Reinforcement Learning for Accelerator Beamline Control: a simulation-based approach

TL;DR

This paper presents RLABC, a reinforcement learning library that automates beamline optimization in particle accelerators using simulation, achieving high transmission efficiency comparable to expert manual tuning.

Contribution

RLABC introduces a simulation-based RL framework for beamline optimization, integrating accelerator physics with machine learning to automate and improve tuning processes.

Findings

Achieved 94% and 91% transmission rates on two beamlines.

Demonstrated effectiveness of DDPG in accelerator control tasks.

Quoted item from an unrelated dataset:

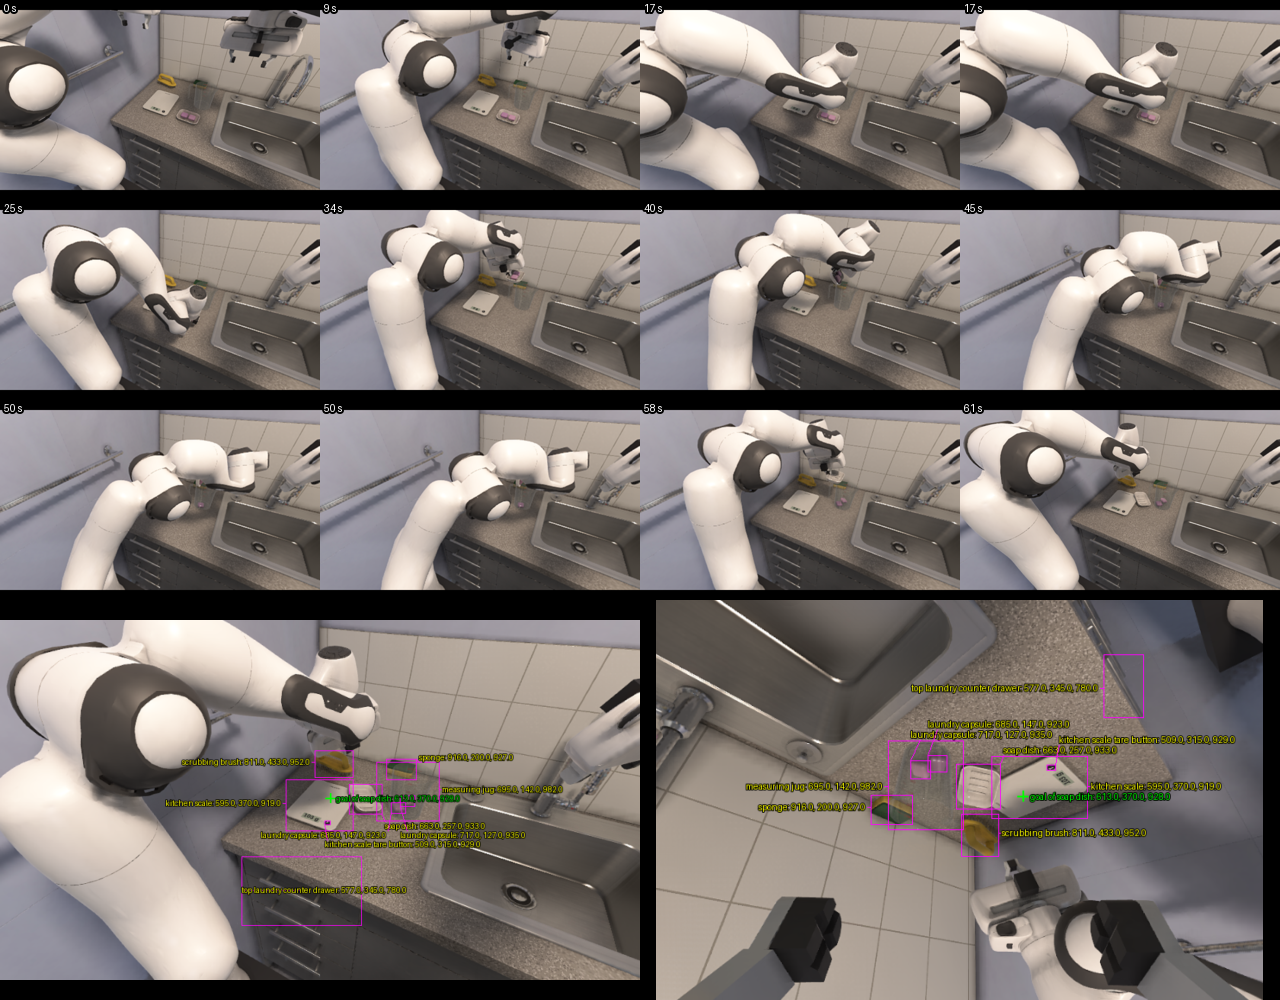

Provided a versatile tool bridging physics and RL research.

Abstract

Particle accelerators play a pivotal role in advancing scientific research, yet optimizing beamline configurations to maximize particle transmission remains a labor-intensive task requiring expert intervention. In this work, we introduce RLABC (Reinforcement Learning for Accelerator Beamline Control), a Python-based library that reframes beamline optimization as a reinforcement learning (RL) problem. Leveraging the Elegant simulation framework, RLABC automates the creation of an RL environment from standard lattice and element input files, enabling sequential tuning of magnets to minimize particle losses. We define a comprehensive state representation capturing beam statistics, actions for adjusting magnet parameters, and a reward function focused on transmission efficiency. Employing the Deep Deterministic Policy Gradient (DDPG) algorithm, we demonstrate RLABC's efficacy on two beamlines, achieving transmission rates of 94% and 91%, comparable to expert manual optimizations. This approach bridges accelerator physics and machine learning, offering a versatile tool for physicists and RL researchers alike to streamline beamline tuning.